CeVD‐related functional connectome phenotype and plasma p‐tau181 contribute additively to baseline and longitudinal changes in GMVs. A–D, Bar plots indicate T statistic values for the effects of (A) connectome score, (B) connectome score × time, (C) p‐tau181, and (D) p‐tau181 × time on GMVs across 10 networks. * indicates significant baseline effects (FDR‐adjusted p < 0.05) while ^# indicates significant longitudinal effects (FDR‐adjusted P < 0.05). Corresponding brain maps display T statistic values of networks whose GMVs showed significant effects. Lighter blue colors indicate more negative T statistic values. Additive, but not synergistic, effects of connectome score and plasma p‐tau181 on changes in GMVs at baseline and over time were observed. Higher connectome scores were associated with widespread lower GMVs across the brain at baseline, but were not associated with GMV changes over time. In contrast, higher p‐tau181 was associated with lower baseline GMVs in more localized brain regions, including the hippocampus and default network, but steeper longitudinal declines in GMVs over more widespread areas in the brain.
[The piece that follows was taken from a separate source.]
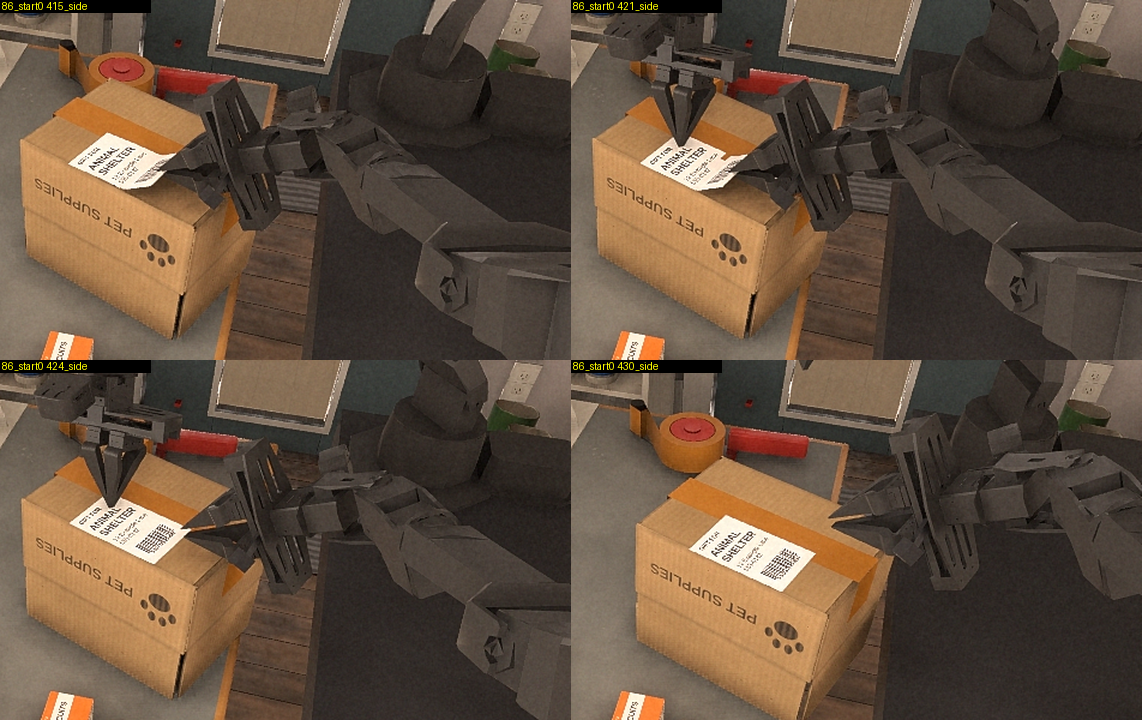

E–F, The additive effects of connectome score and p‐tau181 are further illustrated by representative line plots (bands indicate 95% confidence intervals) depicting (E) significant connectome score (FDR‐adjusted P < 0.05; indicated by *) but non‐significant connectome score × time effects on control network GMV, and (F) significant p‐tau181 (FDR‐adjusted P < 0.05; indicated by *) and p‐tau181 × time effects (FDR‐adjusted P < 0.05; indicated by ^#) on hippocampal GMV. CeVD, cerebrovascular disease; FC, functional connectivity; FDR, false discovery rate; GMV, gray matter volume; p‐tau, phosphorylated tau.

FIGURE 4

CeVD‐related functional connectome phenotype and plasma p‐tau181 contribute additively to baseline and longitudinal changes in cognitive and behavioral performance. A–D, Bar plots indicate T statistic values for the effects of (A) connectome score, (B) connectome score × time, (C) p‐tau181, and (D) p‐tau181 × time on cognitive and behavioral scores. * indicates significant baseline effects (FDR‐adjusted P < 0.05) while ^# indicates significant longitudinal effects (FDR‐adjusted P < 0.05). Additive, but not synergistic, effects of connectome score and plasma p‐tau181 on baseline and longitudinal changes in cognitive and behavioral performance were observed. Higher connectome scores were associated with widespread lower baseline performance across most cognitive tests, as well as steeper longitudinal declines in MoCA and attention scores and steeper increases in CDR Sum of Boxes and total NPI scores. By comparison, higher p‐tau181 was associated with lower baseline scores in global cognition (MMSE, MoCA, and global) and memory (visual and verbal memory) tests, but widespread steeper longitudinal declines across all cognitive tests. E—F, The additive effects of connectome score and p‐tau181 are further illustrated by representative line plots (bands indicate 95% confidence intervals) depicting (E) significant connectome score (FDR‐adjusted P < 0.05; indicated by *) but non‐significant connectome score × time effects on visuomotor score, and (F) significant p‐tau181 (FDR‐adjusted P < 0.05; indicated by *) and p‐tau181 × time effects (FDR‐adjusted P < 0.05; indicated by ^#) on verbal memory score. CDR, Clinical Dementia Rating; CeVD, cerebrovascular disease; FC, functional connectivity; FDR, false discovery rate; MMSE, Mini‐Mental State Examination; MoCA, Montreal Cognitive Assessment; NPI, Neuropsychiatric Inventory; p‐tau, phosphorylated tau.